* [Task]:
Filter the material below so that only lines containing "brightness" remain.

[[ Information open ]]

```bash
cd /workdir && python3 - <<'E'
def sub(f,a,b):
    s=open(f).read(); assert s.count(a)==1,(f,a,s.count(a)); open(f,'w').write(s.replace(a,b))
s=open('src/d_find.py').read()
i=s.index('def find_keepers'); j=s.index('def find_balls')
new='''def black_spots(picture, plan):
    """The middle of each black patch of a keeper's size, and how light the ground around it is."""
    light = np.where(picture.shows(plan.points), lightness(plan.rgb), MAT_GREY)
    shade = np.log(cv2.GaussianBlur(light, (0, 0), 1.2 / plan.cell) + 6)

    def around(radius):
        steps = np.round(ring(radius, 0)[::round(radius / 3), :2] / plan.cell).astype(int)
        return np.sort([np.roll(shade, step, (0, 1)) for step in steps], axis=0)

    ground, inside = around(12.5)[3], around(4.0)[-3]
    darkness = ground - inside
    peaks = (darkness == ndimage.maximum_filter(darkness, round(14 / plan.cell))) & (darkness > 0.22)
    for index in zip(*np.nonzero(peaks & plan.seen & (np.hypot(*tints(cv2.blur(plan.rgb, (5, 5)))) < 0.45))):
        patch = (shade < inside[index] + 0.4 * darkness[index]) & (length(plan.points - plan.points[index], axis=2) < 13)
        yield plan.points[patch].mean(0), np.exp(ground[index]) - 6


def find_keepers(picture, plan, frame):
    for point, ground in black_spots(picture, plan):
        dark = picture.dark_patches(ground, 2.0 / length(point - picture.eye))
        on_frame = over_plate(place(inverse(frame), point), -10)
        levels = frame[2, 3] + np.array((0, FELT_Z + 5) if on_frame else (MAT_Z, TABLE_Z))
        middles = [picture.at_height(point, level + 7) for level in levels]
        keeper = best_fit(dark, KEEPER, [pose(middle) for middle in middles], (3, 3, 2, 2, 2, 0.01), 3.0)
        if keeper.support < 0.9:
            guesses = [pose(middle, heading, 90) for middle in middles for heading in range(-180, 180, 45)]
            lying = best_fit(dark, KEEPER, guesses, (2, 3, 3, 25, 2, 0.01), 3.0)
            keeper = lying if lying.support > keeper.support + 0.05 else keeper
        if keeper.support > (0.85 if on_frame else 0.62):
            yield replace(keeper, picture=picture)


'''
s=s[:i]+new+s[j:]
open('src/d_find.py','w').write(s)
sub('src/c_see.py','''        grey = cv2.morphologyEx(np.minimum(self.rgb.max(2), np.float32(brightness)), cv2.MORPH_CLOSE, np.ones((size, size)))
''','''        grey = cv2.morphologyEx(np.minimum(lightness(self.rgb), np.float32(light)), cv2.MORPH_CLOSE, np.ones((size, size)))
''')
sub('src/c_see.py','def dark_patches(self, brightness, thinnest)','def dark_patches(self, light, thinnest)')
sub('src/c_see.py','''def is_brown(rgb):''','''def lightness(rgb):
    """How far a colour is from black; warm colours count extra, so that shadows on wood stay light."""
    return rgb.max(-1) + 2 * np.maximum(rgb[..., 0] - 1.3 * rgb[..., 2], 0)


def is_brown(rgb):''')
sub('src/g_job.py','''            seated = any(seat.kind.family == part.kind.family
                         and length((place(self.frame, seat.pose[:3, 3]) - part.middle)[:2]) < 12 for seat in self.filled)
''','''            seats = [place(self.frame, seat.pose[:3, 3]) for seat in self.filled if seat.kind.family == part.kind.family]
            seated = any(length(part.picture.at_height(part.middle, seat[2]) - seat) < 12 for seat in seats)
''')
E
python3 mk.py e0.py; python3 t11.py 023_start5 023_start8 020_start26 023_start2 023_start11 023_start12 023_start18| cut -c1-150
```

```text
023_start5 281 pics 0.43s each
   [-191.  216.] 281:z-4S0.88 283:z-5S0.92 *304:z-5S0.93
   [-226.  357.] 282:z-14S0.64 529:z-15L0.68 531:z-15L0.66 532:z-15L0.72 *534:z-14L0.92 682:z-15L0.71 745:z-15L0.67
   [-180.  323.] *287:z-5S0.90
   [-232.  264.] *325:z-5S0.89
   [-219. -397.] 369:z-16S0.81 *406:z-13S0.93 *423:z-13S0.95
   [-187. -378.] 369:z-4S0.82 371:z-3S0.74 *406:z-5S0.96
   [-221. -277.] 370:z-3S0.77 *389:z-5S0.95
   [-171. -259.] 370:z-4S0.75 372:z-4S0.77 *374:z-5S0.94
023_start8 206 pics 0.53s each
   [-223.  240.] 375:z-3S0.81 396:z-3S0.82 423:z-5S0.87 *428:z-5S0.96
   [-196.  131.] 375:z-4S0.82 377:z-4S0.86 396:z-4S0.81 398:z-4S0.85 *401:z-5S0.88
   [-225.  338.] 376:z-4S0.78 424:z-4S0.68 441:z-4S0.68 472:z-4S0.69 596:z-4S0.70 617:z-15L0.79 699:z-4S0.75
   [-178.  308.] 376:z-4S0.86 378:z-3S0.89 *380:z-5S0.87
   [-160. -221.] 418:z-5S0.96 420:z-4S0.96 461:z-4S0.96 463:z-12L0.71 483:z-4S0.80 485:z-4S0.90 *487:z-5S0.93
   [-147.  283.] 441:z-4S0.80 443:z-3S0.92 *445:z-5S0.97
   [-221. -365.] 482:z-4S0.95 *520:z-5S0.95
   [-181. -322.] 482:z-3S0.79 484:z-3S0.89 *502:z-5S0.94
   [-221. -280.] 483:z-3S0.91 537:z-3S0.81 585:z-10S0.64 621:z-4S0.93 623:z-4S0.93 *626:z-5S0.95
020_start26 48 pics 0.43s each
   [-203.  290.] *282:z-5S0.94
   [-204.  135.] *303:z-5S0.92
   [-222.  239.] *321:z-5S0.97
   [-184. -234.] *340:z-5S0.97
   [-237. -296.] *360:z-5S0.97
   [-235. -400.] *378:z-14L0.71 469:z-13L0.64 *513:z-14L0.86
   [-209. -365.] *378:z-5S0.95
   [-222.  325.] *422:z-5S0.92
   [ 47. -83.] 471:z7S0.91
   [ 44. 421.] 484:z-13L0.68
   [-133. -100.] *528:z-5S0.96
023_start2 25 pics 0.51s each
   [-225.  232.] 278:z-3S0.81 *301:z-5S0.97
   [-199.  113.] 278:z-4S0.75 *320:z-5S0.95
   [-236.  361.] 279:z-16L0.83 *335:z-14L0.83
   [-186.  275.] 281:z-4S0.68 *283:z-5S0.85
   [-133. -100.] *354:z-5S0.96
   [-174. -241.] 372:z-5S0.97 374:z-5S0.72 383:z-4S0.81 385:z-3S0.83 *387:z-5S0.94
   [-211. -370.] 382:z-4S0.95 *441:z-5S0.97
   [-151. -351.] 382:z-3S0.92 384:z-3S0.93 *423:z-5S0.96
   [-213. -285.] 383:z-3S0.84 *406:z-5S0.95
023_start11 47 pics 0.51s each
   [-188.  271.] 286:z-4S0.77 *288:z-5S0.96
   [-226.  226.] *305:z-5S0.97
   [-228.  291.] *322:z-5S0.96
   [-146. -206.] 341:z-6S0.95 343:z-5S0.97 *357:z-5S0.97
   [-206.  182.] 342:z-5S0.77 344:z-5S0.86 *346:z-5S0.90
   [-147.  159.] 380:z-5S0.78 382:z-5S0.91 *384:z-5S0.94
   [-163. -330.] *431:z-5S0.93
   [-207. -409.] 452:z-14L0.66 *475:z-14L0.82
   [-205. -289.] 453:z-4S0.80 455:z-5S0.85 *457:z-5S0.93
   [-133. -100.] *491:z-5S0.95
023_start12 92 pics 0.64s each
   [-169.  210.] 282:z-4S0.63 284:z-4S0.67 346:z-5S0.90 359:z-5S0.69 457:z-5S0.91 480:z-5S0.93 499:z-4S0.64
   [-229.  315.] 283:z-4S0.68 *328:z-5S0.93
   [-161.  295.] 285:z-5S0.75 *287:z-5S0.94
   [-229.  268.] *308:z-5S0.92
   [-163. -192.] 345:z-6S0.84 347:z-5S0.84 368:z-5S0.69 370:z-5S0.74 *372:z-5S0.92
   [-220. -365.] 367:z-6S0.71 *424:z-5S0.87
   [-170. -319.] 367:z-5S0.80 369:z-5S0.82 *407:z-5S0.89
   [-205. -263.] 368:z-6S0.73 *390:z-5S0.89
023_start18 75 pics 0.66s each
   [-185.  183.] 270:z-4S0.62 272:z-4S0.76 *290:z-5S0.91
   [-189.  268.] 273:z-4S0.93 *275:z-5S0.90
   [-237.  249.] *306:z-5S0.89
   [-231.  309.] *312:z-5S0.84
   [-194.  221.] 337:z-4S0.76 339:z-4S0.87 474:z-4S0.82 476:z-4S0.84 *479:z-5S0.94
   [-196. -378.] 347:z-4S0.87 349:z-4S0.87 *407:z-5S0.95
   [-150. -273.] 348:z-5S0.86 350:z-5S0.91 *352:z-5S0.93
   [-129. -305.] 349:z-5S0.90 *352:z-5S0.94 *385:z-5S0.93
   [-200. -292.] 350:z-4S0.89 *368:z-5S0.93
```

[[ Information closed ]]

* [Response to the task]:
sub('src/c_see.py','''        grey = cv2.morphologyEx(np.minimum(self.rgb.max(2), np.float32(brightness)), cv2.MORPH_CLOSE, np.ones((size, size)))
sub('src/c_see.py','def dark_patches(self, brightness, thinnest)','def dark_patches(self, light, thinnest)')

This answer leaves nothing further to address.